Christian Prudhomme: D’un point de vue logistique, tout est devenu possible dès lors qu’on a eu l’assurance de pouvoir avoir un bateau, qui servira de salle de presse, de bureau d’organisation pour nous et de parking pour tous les véhicules. L’insularité n’était pas un problème lorsqu’on a fait ce choix. Le Tour de France sur une île, c’est rare pour un grand départ. Il y a eu l’Irlande (1998) et Londres (2007). En Angleterre ce n’était pas pareil avec le tunnel sous la Manche. En Corse, il y a un vrai défi technique et logistique à relever. On n’a pas fait le Critérium International en Corse depuis trois ans pour avoir le Tour derrière. Ce qui est fort, c’est que la Collectivité territoriale de la Corse (CTC) s’est mobilisée pour ce grand départ.

FO Hebdo: Sur le bord des routes, les amoureux de la petite reine s’accordent à dire que le Tour de France reste une institution, d’autres détracteurs comparent la manifestation à une caravane publicitaire, qu’en pensez-vous?
Christian Prudhomme: Le Tour de France, dont les images sont retransmises par près d’une centaine de chaînes de télévision dans 190 pays, représente avant tout un corridor de 3.500 km de sourires! C’est aussi une compétition cycliste qui se retrouve tout au long de son histoire dans les villes et les territoires avec une vie et une mixité sociale. La preuve? Les syndicats, à l’image de FO, y ont clairement leur place. C’est un événement qui fédère tout le monde. Et je le répète, le Tour de France facilite la rencontre avec les Français. Il s’agit du plus grand spectacle populaire gratuit de la planète. J’ai pu encore m’en rendre compte début mai, lors d’un déplacement en Australie: les Australiens sont fascinés par le Tour.

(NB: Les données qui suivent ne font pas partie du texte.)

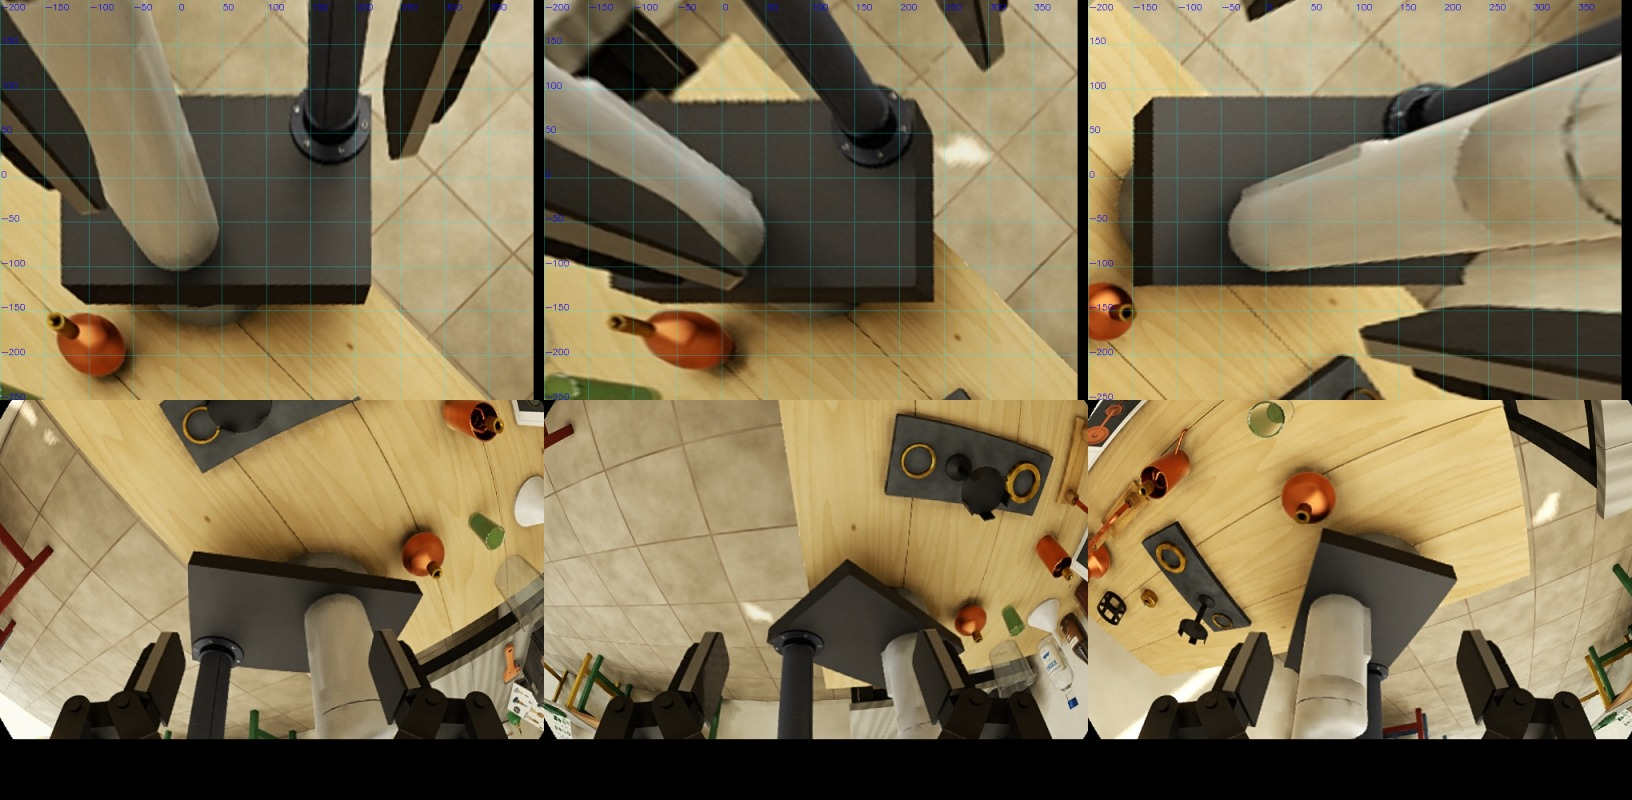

FO Hebdo: Enfin, quelques mots sur le parcours du Tour 2014?
Christian Prudhomme: Une chose est sûre, nous prendrons la roue de l’énorme développement du cyclisme en Angleterre pour s’élancer de Leeds, le 5 juillet, et rester trois jours durant au Royaume-Uni. Leeds, Harrogate, York et Sheffield, dans le Yorkshire, puis Cambridge et Londres seront les villes-étapes de ce séjour anglais. Pour la suite, il faudra attendre le mercredi 23 octobre, jour où le parcours sera intégralement rendu public.